Beyond the bullshit produced by ChatGPT, there are exciting possibilities. Once such systems can consistently generate running computer code, we may see the rise of so-called “no code” tools, where an AI writes functional computer code from a simple text prompt, radically changing how software is created. Writing a sonnet about Liz Truss is a cool trick; coding a shopping cart system for my online store is an industry-changing development. AI may turn out to be better at producing code than writing academic papers, as determining whether a program runs without syntax errors is far less subjective than producing a good essay.
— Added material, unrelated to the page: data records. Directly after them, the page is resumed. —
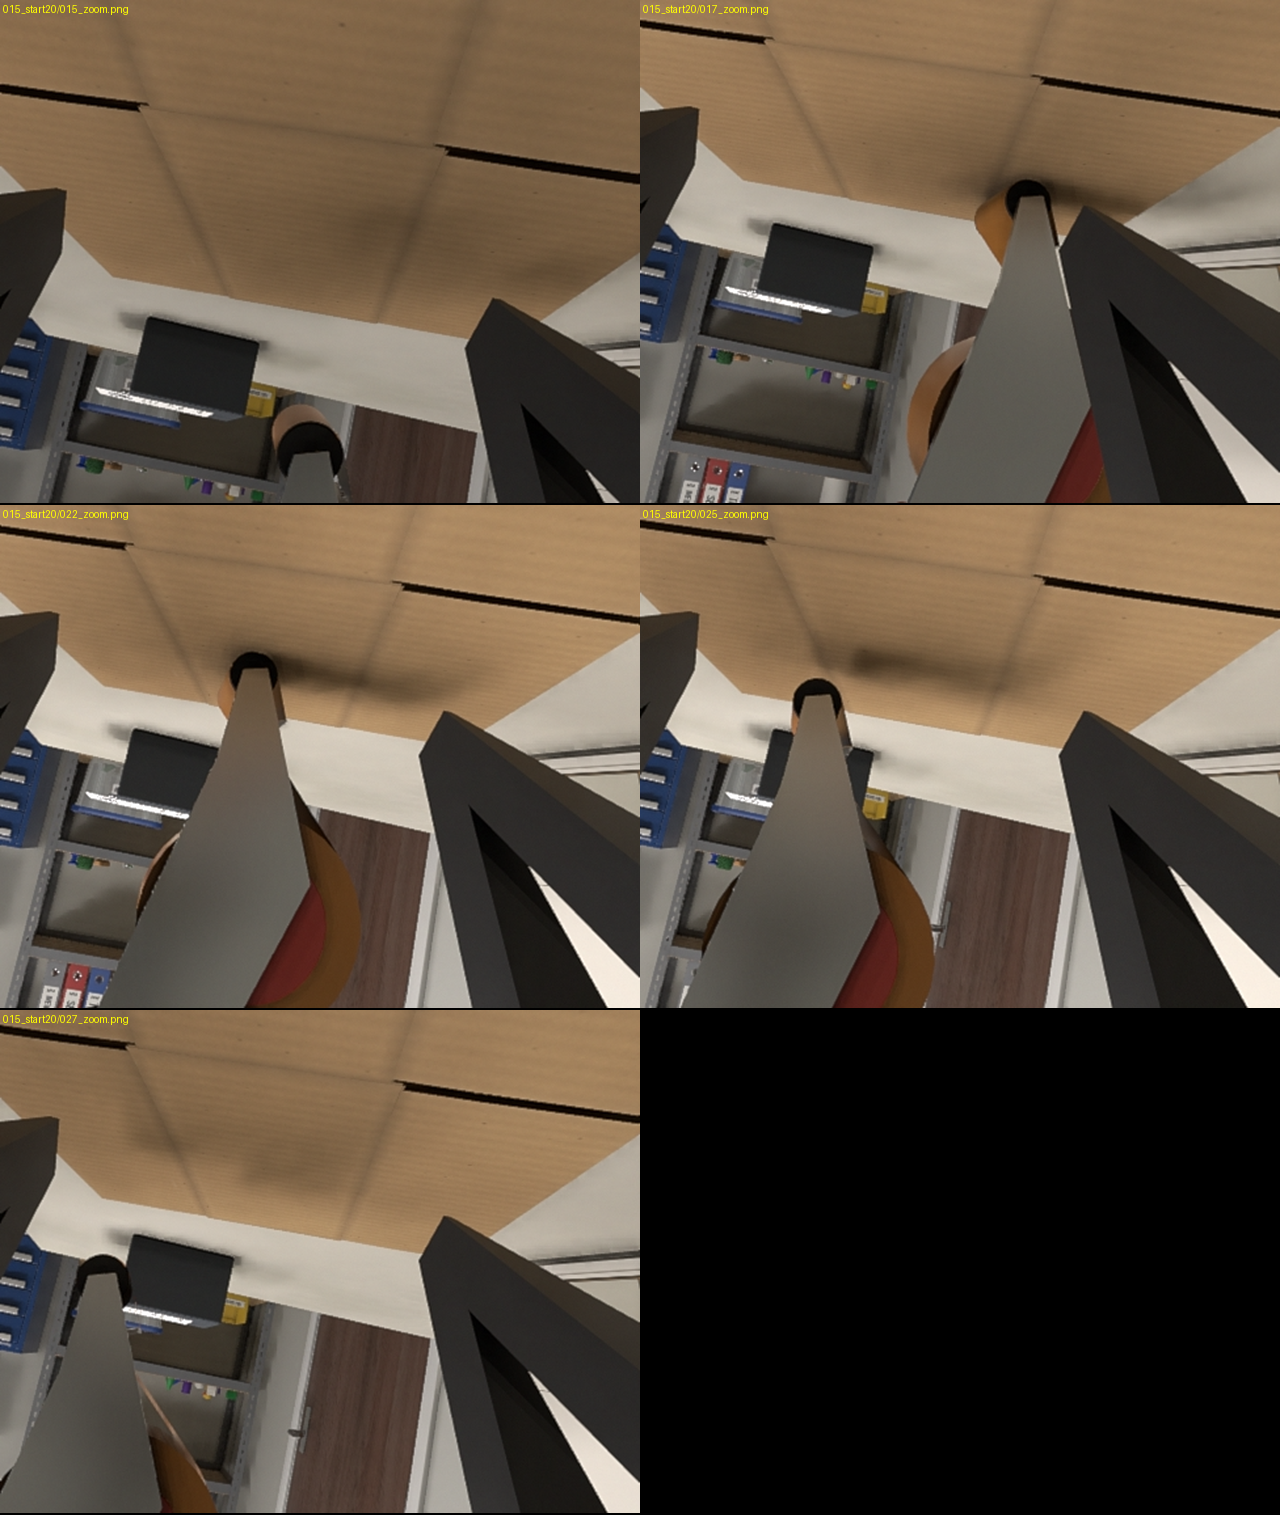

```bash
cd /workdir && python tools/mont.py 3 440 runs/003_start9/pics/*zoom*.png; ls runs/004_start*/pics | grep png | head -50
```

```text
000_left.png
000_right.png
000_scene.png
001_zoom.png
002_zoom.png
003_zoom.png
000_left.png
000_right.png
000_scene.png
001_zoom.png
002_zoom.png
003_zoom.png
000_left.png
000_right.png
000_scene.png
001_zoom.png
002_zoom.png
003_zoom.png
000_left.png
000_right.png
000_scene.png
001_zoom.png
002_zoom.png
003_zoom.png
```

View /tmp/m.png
If we are in the age of the bullshitter, how do we evaluate the potential of new technologies? In 2023, I am less interested in technologists who position themselves as “disrupting” fields through the power of new ideas, and more interested in communities who have been engaged with an issue over a long time. The surest cure for bullshit is exposing it to the scrutiny of people who truly, deeply understand a problem through years of lived experience. Perhaps we can ask the solitary geniuses to step back and make some room.